Noch besser zum Abbau von Anspannung und Stresshormonen ist übrigens Sport – schon moderates Work Out wirkt Wunder! Wenn Sie sich dreimal pro Woche 30 Minuten Zeit für leichten Sport nehmen, ernten Sie außerdem: positive Emotionen, eine bessere Haltung, ein optimales Atemmuster und Sie kurbeln Ihr Immunsystem an. Wichtig für diesen positiven Effekt ist, dass Sie sich regelmäßig bewegen.3
Was kurzfristig der körperlichen Aktivierung dient, schwächt auf Dauer unser Immunsystem
Wird der Sympathikus-Tonus über Tage und Wochen hochgehalten, dann wird dadurch anhaltend die Lymphozyten-Produktion gedrosselt und der Cortisol-Spiegel erhöht (Hypercortisolismus): Beides schwächt das Immunsystem, weil weniger frische B-Zellen, T-Zellen und natürliche Killerzellen gebildet werden bzw. weil die Entzündungskraft gehemmt wird und – wenn alle anderen Körperreserven durch die Dauerstresssituation aufgebraucht sind – sogar Immunzellen abgebaut werden.

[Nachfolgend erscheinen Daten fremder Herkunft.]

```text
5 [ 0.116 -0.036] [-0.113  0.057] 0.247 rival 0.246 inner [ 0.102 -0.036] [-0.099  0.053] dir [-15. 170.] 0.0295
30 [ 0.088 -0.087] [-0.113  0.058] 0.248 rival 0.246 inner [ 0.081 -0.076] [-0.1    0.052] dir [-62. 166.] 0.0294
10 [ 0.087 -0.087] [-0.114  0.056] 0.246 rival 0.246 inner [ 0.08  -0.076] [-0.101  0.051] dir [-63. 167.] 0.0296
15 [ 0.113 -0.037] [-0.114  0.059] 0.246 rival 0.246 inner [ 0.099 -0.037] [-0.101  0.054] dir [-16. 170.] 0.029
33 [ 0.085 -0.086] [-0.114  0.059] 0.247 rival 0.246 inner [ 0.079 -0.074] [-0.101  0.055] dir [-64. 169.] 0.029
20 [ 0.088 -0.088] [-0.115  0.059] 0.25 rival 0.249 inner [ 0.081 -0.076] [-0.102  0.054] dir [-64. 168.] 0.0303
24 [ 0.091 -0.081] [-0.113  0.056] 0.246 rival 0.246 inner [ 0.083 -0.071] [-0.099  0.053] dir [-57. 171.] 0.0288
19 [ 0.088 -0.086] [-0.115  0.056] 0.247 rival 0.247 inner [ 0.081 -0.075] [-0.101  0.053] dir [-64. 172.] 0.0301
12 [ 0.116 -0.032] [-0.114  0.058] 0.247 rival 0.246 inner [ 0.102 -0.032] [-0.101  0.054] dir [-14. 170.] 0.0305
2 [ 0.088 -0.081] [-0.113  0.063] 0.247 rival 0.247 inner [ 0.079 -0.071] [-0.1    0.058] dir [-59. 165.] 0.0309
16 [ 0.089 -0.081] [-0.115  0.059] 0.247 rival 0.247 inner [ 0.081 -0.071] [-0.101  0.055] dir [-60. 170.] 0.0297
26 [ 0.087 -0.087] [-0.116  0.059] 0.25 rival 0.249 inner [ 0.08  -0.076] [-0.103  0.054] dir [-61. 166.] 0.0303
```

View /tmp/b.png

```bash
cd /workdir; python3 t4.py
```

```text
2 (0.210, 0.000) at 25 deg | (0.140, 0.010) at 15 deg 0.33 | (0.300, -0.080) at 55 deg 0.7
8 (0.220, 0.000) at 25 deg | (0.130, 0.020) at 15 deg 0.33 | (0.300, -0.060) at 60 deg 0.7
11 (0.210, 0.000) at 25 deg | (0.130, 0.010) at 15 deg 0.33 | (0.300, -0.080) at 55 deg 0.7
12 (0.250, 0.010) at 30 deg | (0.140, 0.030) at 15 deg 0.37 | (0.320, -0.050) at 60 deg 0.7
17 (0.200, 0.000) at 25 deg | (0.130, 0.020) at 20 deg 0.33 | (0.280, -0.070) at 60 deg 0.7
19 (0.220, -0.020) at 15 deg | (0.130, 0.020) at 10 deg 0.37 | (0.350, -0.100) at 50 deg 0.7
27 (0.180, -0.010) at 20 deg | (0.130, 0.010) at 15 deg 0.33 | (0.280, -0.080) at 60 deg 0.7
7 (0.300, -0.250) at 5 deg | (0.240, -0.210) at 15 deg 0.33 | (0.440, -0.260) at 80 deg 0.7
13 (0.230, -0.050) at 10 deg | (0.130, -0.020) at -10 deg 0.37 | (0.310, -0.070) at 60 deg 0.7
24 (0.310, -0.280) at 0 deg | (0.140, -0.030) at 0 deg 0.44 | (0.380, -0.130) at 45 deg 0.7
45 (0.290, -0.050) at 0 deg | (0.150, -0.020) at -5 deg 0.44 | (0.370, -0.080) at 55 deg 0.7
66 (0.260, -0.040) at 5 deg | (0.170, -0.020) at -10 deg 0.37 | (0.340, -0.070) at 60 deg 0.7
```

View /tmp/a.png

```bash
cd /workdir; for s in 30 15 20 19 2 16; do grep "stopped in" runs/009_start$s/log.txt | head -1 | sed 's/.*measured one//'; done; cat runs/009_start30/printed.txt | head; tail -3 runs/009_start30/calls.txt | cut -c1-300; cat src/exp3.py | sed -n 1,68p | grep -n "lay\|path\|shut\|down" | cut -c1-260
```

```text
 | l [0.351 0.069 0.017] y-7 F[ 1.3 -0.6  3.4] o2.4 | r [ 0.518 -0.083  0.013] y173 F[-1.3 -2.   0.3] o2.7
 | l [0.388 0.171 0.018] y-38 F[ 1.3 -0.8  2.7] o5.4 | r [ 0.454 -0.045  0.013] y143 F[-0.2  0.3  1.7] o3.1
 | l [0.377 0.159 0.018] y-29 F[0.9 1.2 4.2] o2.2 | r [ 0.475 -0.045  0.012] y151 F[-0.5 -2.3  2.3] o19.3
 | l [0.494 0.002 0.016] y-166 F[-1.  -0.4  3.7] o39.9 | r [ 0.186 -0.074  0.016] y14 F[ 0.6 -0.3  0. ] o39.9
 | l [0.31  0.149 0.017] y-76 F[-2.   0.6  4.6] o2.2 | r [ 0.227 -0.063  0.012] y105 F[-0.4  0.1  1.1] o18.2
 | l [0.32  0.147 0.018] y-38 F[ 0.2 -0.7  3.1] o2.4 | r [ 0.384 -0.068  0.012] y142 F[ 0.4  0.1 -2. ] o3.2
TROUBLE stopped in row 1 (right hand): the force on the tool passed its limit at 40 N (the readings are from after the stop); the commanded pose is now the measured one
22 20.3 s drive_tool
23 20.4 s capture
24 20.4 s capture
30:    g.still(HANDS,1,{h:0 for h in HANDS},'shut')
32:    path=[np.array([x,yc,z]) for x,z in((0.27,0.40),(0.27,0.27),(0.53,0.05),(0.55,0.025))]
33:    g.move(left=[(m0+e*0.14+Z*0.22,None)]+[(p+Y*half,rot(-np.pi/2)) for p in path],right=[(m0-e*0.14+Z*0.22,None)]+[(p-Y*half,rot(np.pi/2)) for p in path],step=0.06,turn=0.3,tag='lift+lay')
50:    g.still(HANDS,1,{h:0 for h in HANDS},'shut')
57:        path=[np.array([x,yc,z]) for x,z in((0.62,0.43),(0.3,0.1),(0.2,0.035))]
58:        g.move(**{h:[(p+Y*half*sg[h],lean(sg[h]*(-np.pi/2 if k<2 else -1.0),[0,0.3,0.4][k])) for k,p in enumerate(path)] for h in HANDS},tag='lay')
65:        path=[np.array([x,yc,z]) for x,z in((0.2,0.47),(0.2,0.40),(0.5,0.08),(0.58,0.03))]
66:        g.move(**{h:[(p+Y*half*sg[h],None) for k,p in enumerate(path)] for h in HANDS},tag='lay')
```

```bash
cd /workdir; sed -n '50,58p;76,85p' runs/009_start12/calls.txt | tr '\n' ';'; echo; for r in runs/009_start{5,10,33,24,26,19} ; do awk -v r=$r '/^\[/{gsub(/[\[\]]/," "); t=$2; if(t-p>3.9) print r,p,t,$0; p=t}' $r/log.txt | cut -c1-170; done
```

Auch unser Selbstheilungsnerv wird schwächer
Erkältungsviren haben leichtes Spiel
Wissenschaftliche Studien zeigen, dass gestresste Menschen zu erhöhter Infektanfälligkeit neigen und unter höherer Viruslast und stärkeren Symptomen leiden. Zudem brauchen sie oftmals deutlich länger, bis sie wieder gesund sind, als weniger gestresste Menschen.4
Eine zu seltene Aktivierung unseres Selbstheilungsnervs schädigt jedoch nicht nur unser Immunsystem sondern führt auch dazu, dass er selbst schwächer und zunehmend schwerer aktivierbar wird – eine Abwärtsspirale kommt in Gang.
Quellenangaben
- Almeida, David M.: Resilience and Vulnerability to Daily Stressors Assessed via Diary Methods,
in: Current directions in Psychological Science 14, 2005, S. 64-68. - DeLongis, Anita/Folkman, Susan/Lazarus, Richard S.: The impact of daily stress on health and mood: Psychological and social resources as mediators., in: Journal of Personality and Social Psychology 54, 1988, S. 486-495.
- Reed, Justy/Ones Deniz S.: The effect of acute aerobic exercise on positive activated affect: A meta analysis, in: Psychology of Sport and Exercise 7(5), 2006, S. 477 – 514.
- Cohen, Sheldon/Frank, Ellen/Doyle William J. et al.: Types of stressors that increase susceptibility of the common cold in healthy adults, in: Health Psychology 17(2), 1998, S. 214-223.